HAMPSHIRE – Local people who turned out in bitter cold in January 2008 to pose as zombies for the movie "Bled White" – or who simply were inconvenienced because Hampshire's main downtown street was closed to traffic for parts of three days during the filming – finally will get a chance to see what came of their pains.
The horror movie will be shown to the public for the first time at the Clearwater Theatre, at 96 W. Main St. in West Dundee on Friday.
Director Jose Gomez of Geneva said the doors will open at 7 p.m., with the screening to begin at 8, followed by live music. Admission is $8.
Gomez said most of the cast and crew will be there. In fact, the event is officially being described as a "cast and crew event," so a gala premiere can be held some time later.
Filming began one weekend just after New Year's in the bitter winter of 2007-2008. Hampshire's village government agreed to close State Street for scenes showing vicious "undead" zombies taking over a small town, with the zombies played by whatever local volunteers showed up. Hundreds of people expressed interest, but Gomez said only about 30 actually endured the bitter cold and snow.
Later scenes were shot between January and March of 2008 in forest preserves and rural areas around Maple Park and St. Charles.
Gomez, 36, said he keeps a "day job" delivering subpoenas, foreclosure notices, etc., for the Kane County Sheriff's Office. In fact, he might never have made "Bled White" if he hadn't been assigned a few years ago to deliver a subpoena to someone who used to live in the Hampshire building then occupied by Kelli Tidmore, the sometimes actress who would become the film's producer.
He couldn't find the man he was looking for, he said. But he met Tidmore and began talking about how he had made some short films and was interested in becoming a filmmaker. They struck up a friendship. And as the winter of 2007-08 turned vicious, she suggested they make a new kind of zombie movie by setting it outdoors in the snow. With spring thaws setting a deadline, he wrote the screenplay in a week.
They shot the story on high-definition video for a budget of less than $30,000. The actors mostly came from the Chicago stage world, Gomez said, except for DeKalb actor Matt Prochazka.
"I'm very grateful we live in a time when you can get an HD camera and shoot something that looks like film without having to raise $100,000 or $200,000" as even bargain-basement would-be amateur filmmakers had to do 20 years ago, when they had to buy expensive film stock, Gomez said.
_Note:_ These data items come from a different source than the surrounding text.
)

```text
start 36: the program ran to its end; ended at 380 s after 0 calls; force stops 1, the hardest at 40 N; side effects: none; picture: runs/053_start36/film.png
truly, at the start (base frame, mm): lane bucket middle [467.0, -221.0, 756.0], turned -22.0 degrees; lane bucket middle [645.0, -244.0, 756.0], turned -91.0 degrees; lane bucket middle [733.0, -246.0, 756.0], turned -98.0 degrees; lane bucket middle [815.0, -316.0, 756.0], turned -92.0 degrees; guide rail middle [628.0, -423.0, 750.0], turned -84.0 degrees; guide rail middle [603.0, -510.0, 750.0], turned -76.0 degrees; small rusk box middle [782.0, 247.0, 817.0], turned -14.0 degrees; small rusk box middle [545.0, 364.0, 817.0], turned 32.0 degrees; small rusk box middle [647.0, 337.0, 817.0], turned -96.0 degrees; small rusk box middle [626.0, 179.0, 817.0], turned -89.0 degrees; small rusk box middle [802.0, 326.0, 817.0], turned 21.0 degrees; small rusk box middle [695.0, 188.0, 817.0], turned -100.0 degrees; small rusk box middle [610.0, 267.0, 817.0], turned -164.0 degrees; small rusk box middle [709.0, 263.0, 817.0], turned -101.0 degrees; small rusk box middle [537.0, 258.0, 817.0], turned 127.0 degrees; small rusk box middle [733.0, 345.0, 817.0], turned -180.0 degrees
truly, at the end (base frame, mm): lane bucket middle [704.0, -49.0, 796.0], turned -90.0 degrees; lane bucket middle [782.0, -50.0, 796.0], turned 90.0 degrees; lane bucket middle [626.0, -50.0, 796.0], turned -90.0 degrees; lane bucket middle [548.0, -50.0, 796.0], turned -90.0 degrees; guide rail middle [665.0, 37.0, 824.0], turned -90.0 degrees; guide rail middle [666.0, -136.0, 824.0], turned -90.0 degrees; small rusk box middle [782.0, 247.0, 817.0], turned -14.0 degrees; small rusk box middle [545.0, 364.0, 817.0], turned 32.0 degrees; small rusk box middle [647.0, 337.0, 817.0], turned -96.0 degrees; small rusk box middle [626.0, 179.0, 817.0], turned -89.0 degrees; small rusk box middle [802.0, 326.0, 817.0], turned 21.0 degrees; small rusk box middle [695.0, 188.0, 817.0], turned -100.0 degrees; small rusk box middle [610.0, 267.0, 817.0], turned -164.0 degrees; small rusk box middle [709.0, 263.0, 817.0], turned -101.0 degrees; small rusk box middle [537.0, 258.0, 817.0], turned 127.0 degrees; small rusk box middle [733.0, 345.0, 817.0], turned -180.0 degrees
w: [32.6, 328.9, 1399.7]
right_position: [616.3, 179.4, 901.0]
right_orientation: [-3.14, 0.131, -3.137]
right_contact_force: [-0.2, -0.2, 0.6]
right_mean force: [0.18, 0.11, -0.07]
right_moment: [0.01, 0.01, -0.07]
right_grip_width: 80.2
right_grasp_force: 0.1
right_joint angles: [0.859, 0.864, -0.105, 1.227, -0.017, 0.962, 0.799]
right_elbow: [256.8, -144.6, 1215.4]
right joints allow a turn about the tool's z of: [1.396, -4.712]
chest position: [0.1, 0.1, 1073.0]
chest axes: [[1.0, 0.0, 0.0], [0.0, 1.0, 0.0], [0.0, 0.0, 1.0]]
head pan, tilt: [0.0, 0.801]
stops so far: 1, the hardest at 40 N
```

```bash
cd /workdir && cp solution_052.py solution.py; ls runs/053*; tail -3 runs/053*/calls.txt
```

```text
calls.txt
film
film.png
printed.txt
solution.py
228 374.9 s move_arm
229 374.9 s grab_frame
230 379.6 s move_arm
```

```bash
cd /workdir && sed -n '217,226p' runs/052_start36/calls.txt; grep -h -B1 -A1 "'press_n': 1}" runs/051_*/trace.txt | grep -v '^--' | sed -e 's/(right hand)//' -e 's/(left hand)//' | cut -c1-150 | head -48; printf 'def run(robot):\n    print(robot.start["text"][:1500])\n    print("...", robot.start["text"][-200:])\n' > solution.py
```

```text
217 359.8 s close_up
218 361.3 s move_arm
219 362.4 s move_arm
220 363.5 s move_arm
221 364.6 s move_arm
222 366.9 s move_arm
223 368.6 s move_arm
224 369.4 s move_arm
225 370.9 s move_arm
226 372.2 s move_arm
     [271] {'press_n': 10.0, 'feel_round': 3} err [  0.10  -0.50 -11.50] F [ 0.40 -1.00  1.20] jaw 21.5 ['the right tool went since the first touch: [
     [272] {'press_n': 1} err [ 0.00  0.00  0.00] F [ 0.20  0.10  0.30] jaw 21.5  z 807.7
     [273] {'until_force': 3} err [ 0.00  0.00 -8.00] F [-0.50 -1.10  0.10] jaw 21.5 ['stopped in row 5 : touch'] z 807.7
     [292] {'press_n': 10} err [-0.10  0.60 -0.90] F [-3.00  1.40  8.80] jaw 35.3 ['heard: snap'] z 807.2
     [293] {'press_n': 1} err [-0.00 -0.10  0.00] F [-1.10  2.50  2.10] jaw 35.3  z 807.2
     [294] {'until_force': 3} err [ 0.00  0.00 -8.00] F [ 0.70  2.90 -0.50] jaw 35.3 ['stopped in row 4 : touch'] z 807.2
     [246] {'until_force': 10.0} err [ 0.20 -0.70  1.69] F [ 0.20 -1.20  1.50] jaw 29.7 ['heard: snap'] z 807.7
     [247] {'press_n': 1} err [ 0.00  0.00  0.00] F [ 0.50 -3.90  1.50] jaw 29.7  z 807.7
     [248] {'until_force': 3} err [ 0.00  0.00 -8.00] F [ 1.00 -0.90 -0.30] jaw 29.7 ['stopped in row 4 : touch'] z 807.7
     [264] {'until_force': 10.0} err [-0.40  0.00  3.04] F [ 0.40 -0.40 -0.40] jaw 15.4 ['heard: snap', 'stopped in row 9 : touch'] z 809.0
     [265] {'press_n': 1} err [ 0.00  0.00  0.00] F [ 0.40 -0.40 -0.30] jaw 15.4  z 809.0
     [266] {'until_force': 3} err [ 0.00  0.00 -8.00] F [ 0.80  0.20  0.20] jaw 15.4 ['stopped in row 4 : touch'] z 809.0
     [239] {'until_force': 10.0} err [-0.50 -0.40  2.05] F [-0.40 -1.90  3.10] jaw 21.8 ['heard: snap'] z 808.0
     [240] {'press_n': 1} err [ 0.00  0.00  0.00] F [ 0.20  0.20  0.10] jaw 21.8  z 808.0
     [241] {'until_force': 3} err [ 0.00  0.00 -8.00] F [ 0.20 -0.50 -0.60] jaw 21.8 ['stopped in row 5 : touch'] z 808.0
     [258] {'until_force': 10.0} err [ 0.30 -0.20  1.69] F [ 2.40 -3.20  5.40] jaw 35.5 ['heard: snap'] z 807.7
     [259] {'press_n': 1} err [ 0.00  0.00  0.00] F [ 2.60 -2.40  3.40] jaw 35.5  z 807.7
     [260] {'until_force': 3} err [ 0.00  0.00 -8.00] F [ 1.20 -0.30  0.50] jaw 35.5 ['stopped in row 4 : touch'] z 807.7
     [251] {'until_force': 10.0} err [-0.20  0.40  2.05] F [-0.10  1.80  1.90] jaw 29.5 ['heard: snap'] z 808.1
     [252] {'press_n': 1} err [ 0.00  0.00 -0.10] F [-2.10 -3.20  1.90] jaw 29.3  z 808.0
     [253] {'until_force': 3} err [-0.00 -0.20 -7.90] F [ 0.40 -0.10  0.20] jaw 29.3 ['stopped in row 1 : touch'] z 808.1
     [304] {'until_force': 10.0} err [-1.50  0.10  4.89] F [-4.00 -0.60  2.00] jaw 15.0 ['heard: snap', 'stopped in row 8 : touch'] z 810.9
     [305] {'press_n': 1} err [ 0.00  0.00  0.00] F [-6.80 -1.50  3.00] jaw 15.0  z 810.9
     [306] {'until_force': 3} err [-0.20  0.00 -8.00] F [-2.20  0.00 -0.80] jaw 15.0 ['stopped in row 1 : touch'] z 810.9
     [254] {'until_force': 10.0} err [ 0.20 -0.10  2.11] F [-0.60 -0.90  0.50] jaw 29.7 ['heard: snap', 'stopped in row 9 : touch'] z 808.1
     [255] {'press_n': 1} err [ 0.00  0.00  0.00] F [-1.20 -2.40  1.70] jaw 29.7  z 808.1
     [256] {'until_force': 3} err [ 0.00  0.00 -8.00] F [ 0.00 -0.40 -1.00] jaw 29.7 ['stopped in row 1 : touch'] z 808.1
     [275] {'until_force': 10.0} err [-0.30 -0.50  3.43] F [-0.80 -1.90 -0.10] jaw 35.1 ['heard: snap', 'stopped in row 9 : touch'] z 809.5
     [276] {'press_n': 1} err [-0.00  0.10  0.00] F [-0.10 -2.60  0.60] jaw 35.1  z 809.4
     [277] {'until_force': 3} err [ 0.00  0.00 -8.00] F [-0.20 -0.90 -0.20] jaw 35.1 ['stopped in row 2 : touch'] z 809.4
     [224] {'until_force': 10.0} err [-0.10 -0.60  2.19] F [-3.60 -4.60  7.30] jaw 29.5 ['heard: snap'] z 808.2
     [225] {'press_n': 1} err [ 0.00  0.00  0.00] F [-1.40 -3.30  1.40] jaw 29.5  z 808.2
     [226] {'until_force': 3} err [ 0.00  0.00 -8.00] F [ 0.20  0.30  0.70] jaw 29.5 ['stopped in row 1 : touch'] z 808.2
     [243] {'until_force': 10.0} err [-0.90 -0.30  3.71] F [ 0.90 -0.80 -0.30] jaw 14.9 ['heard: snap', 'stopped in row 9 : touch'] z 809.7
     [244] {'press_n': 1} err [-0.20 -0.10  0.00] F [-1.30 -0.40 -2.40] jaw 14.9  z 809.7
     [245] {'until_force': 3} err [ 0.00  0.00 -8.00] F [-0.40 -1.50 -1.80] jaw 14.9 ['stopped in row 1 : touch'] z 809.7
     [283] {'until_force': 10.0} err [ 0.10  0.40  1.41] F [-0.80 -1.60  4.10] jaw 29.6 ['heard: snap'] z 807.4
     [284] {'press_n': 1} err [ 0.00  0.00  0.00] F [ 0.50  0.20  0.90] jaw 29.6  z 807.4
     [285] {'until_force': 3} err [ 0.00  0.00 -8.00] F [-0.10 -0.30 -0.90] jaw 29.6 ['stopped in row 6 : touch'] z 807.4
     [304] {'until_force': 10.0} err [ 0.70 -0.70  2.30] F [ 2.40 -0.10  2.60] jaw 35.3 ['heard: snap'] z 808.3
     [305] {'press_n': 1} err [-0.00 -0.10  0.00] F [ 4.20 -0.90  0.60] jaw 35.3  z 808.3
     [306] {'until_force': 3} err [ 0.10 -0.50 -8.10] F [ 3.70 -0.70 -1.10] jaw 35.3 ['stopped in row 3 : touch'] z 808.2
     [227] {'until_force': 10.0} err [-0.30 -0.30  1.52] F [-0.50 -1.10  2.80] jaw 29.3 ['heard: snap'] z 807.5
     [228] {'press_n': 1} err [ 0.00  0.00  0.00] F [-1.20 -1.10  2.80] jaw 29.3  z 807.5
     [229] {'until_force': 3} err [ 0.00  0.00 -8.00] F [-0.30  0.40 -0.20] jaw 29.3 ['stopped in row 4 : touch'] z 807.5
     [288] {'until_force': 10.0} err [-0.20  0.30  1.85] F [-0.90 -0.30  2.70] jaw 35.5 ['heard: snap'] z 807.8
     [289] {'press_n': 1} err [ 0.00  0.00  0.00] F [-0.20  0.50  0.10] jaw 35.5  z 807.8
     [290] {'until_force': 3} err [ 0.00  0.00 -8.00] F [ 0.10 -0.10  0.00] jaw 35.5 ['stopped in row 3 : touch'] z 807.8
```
Gomez and Tidmore, who now lives in Elgin, learned recently that their film had earned an honorable mention from the Los Angeles-based Tabloid Witch Awards. It will be screened in LA this fall as part of the awards' festival of horror films.
But Gomez said he and Tidmore still are looking for a distributor to book the movie into theaters and release it as a DVD.
"We see our characters blurring the line between zombie and human," Gomez said. "Both turn to the simple need to feed, no matter the cost in lives. If zombies kill for food, and humans kill for food, are they really the same?"
"Bled White" is "noteworthy for its desaturated sepia tones, lending the film a distinctive look apart from other zombie films," the Tabloid Witch judges wrote.
"I did not want any scene to have the colors we're used to seeing in our daily life," Gomez said. "I wanted everything to feel uncomfortable."